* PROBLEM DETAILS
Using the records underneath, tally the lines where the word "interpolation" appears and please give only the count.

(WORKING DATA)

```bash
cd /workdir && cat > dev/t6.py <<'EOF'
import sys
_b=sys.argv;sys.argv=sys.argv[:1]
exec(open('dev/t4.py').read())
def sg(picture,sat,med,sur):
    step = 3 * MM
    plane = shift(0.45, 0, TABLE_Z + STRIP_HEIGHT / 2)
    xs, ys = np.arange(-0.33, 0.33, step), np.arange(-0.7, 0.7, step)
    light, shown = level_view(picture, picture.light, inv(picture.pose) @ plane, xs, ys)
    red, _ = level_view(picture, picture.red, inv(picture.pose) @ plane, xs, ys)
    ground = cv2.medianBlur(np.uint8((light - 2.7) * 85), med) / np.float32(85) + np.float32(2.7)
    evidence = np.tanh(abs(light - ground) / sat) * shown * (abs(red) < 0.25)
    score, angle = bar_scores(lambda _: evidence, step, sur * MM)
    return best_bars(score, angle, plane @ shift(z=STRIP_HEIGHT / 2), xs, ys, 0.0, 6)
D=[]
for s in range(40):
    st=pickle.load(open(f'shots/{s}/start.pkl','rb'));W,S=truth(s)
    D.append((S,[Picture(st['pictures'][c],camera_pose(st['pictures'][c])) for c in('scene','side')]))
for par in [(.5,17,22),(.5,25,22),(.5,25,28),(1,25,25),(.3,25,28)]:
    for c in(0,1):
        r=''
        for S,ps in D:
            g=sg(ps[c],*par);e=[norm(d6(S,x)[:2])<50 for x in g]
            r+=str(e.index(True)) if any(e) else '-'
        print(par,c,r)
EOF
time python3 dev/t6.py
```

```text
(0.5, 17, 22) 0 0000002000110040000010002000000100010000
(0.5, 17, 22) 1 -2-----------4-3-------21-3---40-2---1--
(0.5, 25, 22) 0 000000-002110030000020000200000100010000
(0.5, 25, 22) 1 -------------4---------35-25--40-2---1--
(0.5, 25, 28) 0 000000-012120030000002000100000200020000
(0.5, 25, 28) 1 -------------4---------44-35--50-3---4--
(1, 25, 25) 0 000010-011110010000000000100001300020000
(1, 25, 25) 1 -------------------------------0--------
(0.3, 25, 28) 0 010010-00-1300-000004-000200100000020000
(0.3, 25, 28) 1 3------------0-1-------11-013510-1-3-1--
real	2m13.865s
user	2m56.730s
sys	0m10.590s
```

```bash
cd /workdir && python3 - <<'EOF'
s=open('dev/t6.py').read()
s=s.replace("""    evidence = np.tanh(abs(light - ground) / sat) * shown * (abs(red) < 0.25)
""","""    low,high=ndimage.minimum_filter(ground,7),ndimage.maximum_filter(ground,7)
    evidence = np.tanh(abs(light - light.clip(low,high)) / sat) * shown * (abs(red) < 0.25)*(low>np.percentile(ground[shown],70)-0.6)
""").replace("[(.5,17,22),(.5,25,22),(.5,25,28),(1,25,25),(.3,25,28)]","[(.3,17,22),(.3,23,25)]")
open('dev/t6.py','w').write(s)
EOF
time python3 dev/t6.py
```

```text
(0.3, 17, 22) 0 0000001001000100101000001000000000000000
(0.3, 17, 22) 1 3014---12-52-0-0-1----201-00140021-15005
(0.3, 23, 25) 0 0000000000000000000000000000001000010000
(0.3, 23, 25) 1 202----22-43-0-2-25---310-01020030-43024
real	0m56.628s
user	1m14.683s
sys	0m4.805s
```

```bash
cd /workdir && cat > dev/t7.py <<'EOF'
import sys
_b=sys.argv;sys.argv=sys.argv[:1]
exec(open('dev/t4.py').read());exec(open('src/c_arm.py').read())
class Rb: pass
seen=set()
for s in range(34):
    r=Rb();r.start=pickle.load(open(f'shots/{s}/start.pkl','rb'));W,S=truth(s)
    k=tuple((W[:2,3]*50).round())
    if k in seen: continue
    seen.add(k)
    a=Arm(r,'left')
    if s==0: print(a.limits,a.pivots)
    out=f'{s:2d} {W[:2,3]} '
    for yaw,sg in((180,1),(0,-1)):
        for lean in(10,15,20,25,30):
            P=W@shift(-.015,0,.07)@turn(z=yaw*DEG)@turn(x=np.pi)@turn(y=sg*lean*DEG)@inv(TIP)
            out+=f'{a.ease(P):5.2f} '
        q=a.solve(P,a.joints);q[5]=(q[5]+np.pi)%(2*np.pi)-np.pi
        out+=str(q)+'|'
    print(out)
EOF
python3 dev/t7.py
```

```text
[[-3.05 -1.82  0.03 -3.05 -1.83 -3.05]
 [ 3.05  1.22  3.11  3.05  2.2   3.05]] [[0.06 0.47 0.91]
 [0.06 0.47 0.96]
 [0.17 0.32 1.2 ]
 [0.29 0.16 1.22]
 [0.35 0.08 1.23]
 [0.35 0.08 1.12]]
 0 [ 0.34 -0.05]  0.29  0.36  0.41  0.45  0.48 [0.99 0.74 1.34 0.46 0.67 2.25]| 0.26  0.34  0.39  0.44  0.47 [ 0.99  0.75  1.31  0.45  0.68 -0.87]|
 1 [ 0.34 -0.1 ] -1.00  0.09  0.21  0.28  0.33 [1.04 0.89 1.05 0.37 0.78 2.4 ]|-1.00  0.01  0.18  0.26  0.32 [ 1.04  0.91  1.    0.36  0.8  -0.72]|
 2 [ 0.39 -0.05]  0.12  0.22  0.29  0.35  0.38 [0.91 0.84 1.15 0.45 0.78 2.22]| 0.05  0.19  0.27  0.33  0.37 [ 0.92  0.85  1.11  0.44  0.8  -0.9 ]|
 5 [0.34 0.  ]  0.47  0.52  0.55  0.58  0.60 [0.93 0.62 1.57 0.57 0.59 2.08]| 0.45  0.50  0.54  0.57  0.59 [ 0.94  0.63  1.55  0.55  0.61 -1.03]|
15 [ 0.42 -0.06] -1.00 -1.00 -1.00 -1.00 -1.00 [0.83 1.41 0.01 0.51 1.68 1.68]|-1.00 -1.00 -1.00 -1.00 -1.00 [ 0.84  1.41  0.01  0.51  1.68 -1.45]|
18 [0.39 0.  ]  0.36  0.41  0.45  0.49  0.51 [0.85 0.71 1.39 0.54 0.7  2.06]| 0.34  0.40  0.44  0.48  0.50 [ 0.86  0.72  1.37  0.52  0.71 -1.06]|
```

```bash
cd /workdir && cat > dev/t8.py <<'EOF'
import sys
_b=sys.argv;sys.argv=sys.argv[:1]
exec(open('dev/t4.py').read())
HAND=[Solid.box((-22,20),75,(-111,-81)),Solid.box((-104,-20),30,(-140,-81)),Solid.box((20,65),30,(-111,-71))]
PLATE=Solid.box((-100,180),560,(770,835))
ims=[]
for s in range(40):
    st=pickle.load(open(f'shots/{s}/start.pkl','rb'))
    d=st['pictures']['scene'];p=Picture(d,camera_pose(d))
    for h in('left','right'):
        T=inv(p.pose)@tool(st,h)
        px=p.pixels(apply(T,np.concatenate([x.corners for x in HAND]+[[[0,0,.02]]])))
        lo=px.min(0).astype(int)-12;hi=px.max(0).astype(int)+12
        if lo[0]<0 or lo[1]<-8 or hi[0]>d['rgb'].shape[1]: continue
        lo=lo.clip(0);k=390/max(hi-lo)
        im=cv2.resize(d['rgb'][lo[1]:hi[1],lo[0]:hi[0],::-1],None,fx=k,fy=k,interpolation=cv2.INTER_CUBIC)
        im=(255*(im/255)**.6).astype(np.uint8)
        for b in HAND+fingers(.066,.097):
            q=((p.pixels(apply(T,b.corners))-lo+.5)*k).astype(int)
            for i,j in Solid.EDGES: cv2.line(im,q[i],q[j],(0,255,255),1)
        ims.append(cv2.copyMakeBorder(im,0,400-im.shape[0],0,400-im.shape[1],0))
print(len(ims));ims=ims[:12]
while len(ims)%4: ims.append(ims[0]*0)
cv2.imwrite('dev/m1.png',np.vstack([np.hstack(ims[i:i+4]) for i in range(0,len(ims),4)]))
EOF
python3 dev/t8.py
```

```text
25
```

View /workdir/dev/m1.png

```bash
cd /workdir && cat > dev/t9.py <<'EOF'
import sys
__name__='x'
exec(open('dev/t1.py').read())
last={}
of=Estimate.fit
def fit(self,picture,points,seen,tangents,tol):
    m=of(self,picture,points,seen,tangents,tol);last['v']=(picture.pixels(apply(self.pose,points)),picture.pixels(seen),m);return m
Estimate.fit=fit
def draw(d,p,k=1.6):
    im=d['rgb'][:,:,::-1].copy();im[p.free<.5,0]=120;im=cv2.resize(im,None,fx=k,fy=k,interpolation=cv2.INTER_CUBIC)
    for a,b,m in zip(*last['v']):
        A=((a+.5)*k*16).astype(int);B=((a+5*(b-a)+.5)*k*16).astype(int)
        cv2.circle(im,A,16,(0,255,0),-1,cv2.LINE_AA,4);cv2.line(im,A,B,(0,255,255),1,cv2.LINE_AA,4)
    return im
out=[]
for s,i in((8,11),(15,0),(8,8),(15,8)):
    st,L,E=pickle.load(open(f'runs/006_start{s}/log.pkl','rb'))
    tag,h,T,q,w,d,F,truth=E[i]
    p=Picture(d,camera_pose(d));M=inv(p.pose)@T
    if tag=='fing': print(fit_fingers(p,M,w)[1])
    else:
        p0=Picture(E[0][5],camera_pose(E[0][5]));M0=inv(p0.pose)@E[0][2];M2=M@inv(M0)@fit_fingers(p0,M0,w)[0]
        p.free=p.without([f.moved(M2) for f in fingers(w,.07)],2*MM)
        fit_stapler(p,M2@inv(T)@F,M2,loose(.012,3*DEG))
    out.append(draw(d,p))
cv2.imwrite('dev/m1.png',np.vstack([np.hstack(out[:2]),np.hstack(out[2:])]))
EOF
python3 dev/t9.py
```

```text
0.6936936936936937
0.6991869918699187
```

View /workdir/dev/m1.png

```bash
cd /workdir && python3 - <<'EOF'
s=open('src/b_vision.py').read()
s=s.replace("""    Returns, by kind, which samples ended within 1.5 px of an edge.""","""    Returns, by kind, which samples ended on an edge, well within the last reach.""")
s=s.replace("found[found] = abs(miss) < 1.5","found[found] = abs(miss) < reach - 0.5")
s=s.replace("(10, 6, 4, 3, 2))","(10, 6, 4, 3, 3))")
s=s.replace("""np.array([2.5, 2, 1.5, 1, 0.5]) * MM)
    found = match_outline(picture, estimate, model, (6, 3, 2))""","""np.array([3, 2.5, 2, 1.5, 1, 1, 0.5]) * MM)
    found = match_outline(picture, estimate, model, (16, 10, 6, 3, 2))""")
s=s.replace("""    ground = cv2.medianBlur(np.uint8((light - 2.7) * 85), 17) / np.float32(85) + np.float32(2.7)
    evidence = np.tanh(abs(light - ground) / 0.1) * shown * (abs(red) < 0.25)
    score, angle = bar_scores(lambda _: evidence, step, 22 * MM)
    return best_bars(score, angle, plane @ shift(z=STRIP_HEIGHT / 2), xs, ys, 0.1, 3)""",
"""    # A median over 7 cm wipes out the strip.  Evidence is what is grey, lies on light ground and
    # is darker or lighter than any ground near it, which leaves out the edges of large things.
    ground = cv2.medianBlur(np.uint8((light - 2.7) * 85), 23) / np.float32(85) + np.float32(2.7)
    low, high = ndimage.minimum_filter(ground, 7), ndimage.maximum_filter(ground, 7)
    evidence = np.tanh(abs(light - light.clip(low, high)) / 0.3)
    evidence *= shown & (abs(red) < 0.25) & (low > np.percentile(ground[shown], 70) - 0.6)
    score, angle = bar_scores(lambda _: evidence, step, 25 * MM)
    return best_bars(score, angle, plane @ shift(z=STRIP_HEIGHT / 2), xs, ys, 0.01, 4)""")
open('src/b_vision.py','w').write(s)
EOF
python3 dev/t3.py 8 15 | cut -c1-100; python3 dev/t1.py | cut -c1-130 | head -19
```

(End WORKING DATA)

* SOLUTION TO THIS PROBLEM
2